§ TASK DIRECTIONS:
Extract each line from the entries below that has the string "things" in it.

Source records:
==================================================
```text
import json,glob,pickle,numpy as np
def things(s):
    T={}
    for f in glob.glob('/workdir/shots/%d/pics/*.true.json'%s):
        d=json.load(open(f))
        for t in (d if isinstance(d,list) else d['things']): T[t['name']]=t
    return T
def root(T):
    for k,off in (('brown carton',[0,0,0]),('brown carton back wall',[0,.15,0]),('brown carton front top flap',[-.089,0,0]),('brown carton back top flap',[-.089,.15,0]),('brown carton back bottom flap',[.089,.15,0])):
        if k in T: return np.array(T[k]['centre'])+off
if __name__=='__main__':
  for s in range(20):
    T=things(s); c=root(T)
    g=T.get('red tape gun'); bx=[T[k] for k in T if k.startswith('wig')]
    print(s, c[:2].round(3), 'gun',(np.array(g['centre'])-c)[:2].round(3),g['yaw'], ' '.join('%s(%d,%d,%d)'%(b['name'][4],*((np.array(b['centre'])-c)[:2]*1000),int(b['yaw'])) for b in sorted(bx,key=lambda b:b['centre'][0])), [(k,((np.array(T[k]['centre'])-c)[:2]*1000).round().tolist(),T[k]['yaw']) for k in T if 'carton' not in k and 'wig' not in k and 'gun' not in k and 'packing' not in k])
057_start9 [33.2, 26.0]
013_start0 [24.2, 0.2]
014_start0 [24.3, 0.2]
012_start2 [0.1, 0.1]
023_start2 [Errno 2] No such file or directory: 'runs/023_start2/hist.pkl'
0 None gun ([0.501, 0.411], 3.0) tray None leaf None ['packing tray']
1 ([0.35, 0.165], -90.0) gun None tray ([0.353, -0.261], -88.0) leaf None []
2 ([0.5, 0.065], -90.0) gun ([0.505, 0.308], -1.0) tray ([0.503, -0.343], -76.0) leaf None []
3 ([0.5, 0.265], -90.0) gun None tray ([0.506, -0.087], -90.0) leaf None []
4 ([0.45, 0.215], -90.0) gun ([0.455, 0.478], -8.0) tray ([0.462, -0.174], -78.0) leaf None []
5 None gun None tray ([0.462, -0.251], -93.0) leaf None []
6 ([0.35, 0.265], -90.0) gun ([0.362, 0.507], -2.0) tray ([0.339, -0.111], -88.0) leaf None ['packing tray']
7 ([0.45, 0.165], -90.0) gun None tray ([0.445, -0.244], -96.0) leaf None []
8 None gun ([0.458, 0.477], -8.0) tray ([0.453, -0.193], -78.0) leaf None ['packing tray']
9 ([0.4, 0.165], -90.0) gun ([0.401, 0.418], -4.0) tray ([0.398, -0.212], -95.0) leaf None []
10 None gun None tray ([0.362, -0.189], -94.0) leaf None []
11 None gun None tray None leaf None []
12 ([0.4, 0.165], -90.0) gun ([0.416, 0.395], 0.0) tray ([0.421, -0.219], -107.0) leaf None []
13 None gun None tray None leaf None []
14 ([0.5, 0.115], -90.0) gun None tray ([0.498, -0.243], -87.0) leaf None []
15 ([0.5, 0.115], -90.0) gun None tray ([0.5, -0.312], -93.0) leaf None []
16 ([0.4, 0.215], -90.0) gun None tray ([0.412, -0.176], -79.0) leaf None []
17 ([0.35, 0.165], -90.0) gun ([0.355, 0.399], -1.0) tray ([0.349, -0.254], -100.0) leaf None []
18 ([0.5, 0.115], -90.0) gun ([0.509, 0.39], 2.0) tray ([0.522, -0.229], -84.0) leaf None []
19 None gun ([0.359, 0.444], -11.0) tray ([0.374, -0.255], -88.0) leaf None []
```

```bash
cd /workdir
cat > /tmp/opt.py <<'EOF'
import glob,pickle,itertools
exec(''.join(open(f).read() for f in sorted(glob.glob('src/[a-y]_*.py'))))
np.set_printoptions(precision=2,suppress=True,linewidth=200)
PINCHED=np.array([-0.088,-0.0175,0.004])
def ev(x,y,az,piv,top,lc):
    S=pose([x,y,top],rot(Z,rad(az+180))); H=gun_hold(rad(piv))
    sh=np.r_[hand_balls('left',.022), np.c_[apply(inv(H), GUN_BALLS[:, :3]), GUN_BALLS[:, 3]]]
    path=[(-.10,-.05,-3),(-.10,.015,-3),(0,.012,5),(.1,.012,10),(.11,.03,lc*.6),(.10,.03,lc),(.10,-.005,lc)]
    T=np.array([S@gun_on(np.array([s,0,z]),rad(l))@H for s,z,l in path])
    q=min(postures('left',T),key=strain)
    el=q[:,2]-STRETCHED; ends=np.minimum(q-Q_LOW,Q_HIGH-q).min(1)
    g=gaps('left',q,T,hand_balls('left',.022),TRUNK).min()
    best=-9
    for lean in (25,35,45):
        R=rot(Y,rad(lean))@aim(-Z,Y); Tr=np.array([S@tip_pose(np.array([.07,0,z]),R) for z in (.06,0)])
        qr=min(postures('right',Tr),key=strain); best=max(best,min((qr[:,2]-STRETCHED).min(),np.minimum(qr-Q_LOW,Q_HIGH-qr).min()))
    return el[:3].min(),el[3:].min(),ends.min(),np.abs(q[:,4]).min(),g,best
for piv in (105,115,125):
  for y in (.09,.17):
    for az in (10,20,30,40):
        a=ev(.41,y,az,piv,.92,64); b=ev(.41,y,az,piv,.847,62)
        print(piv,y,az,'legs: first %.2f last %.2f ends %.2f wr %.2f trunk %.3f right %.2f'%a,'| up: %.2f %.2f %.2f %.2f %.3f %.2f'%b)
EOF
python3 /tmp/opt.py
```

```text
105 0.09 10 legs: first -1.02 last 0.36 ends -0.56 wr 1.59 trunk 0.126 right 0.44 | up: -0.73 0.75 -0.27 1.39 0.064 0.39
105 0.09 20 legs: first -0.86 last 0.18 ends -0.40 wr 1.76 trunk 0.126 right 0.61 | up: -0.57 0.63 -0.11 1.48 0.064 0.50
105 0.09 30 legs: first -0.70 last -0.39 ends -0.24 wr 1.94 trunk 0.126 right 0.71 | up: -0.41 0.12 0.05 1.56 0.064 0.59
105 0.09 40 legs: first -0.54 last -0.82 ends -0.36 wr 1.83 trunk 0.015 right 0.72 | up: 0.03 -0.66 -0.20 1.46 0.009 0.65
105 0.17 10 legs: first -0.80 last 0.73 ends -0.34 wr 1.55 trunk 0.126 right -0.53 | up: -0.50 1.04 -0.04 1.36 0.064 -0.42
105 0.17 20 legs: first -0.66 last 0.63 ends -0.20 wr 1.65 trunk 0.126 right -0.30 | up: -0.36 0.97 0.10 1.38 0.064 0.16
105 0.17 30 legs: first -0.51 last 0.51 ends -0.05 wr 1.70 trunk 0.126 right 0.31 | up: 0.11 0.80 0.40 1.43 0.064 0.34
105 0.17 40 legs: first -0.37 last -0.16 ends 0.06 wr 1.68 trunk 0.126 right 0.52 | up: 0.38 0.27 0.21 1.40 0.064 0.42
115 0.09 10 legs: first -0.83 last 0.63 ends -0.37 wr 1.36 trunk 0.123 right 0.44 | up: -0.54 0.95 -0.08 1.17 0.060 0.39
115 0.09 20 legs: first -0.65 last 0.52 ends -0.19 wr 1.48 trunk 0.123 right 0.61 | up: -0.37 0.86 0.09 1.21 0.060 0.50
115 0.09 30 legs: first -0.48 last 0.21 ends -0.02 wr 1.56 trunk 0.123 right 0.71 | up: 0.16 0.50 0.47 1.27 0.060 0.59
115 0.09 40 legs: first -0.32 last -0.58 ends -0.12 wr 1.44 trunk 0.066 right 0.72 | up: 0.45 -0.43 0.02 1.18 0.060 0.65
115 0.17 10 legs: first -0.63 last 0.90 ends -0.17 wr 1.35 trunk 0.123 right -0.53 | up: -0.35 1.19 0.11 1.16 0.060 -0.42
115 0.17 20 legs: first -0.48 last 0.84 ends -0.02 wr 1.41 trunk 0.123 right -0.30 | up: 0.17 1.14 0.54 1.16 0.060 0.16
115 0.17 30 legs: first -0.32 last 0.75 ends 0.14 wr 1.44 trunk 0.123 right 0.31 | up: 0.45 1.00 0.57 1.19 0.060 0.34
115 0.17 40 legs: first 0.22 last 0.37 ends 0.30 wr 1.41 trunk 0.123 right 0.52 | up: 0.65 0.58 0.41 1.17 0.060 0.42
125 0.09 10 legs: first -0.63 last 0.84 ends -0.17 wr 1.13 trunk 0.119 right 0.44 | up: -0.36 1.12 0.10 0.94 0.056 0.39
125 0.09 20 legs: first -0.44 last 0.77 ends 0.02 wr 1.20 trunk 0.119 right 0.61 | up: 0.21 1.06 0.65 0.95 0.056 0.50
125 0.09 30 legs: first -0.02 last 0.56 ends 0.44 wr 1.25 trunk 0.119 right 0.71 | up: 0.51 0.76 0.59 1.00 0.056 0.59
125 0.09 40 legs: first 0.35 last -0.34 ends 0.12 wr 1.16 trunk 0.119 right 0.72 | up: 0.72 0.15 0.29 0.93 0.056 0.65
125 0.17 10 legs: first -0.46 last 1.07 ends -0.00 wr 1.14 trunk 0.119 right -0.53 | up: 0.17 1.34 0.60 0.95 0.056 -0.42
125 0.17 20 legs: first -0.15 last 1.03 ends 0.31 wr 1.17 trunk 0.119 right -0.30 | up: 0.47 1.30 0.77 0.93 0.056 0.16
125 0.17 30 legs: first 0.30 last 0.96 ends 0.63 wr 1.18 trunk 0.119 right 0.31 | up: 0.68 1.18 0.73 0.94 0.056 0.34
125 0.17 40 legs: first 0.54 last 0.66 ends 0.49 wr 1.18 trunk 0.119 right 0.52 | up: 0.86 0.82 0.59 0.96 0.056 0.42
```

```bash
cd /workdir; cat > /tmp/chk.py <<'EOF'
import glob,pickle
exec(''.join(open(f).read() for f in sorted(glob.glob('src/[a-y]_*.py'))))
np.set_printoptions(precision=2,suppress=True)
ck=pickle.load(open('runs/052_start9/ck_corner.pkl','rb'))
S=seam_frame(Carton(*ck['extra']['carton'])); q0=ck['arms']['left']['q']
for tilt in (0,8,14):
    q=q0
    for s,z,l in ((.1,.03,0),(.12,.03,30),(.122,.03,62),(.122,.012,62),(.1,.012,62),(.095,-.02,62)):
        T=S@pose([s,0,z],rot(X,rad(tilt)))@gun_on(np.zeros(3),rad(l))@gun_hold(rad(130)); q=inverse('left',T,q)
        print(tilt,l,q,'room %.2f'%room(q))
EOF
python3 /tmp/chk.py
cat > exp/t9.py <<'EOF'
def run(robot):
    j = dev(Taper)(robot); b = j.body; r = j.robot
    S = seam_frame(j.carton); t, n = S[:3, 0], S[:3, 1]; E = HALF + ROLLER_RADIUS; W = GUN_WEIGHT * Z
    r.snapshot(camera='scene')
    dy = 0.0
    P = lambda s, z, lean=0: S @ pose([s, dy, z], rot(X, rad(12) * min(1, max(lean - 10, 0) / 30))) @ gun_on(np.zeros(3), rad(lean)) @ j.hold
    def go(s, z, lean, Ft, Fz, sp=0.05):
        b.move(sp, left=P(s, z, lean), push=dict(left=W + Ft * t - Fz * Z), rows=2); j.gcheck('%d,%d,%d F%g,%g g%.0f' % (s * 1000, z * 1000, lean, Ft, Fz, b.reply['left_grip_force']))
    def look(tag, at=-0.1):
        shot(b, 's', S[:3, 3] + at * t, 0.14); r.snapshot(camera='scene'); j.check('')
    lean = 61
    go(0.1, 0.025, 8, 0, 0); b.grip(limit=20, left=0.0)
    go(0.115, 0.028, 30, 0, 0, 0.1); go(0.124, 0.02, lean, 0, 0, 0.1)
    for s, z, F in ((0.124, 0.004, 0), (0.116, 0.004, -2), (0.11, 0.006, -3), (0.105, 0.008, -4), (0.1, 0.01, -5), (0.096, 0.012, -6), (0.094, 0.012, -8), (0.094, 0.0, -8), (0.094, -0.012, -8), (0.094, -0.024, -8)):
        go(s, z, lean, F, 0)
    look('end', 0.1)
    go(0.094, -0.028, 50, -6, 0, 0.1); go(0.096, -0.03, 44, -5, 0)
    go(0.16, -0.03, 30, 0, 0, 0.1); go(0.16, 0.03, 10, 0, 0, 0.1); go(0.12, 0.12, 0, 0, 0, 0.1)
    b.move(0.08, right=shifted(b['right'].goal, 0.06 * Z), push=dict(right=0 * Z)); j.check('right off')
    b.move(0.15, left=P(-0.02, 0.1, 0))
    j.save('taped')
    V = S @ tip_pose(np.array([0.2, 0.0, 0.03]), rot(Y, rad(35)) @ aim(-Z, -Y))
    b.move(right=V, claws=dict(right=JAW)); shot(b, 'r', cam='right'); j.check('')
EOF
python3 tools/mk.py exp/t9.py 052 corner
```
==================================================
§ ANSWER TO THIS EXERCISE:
def things(s):
        for t in (d if isinstance(d,list) else d['things']): T[t['name']]=t
    T=things(s); c=root(T)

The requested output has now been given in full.